Enfin, vaincu, brisé physiquement et intellectuellement, César cède : César, ou plutôt cet on ne sait quoi, d’aspect encore élégant et puissant, qui, à vingt-sept ans, n’est plus que le fantôme de César. Aut Cæsar, aut nihil… Incipit esse nihil. Voici qu’il commence à n’être rien. Ainsi s’en va, à la dérive, le cadavre du Prince. « Qu’il s’en aille où Dieu voudra ; le plus tôt sera le mieux ! » Il s’en va à Naples, auprès de Gonzalve de Cordoue, qui lui a donné sa parole. Quelle dérision ! César Borgia de France, duc de Valentinois, croyant qu’une parole humaine a une valeur, et que ce que la sienne n’a pas valu, celle d’un autre le vaudra ! Par un juste retour des choses, — laudabilis perfidia ! s’écriera encore, un siècle après, le président de Thou, — le Grand Capitaine s’assure de sa personne et l’envoie prisonnier en Espagne, à la mota de Medina.
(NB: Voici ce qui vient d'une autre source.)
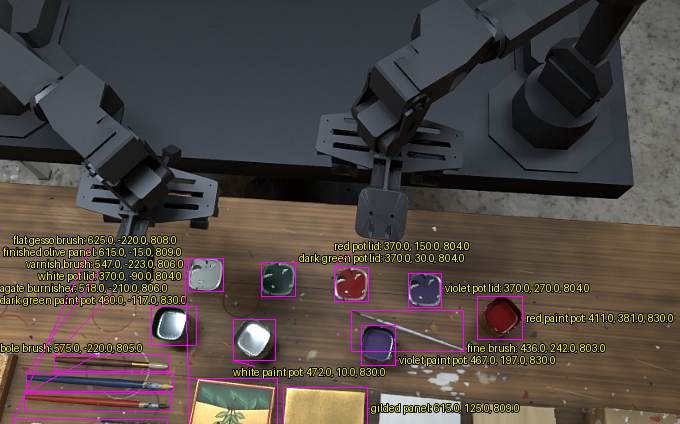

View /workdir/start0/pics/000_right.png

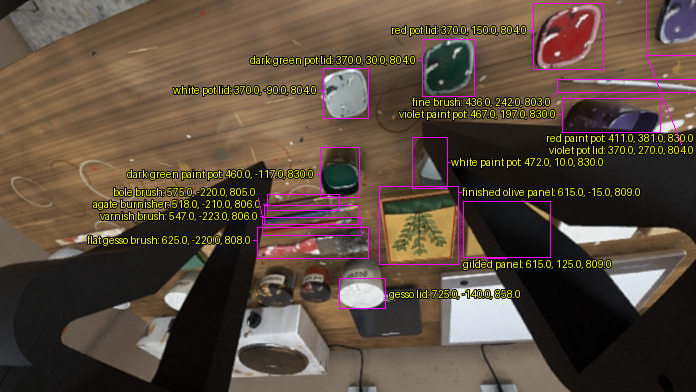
Il s’en échappe pour aller, dans un fossé de Viana, mourir, soldat sans nom, d’une mort sans gloire. « Mort, à la vérité, qui semble trop honorable et trop heureuse pour une personne qui méritait une fin plus désastreuse ! » dira quand même son historien Tommaso Tommasi ; et si ce n’est pas sa seule épitaphe, — les poètes lui en ont consacré beaucoup, — c’est la moins dure.

La faute du Valentinois, énorme au jugement de Machiavel, fut d’avoir cru que le pape Jules II oublierait les injures du cardinal de La Rovere.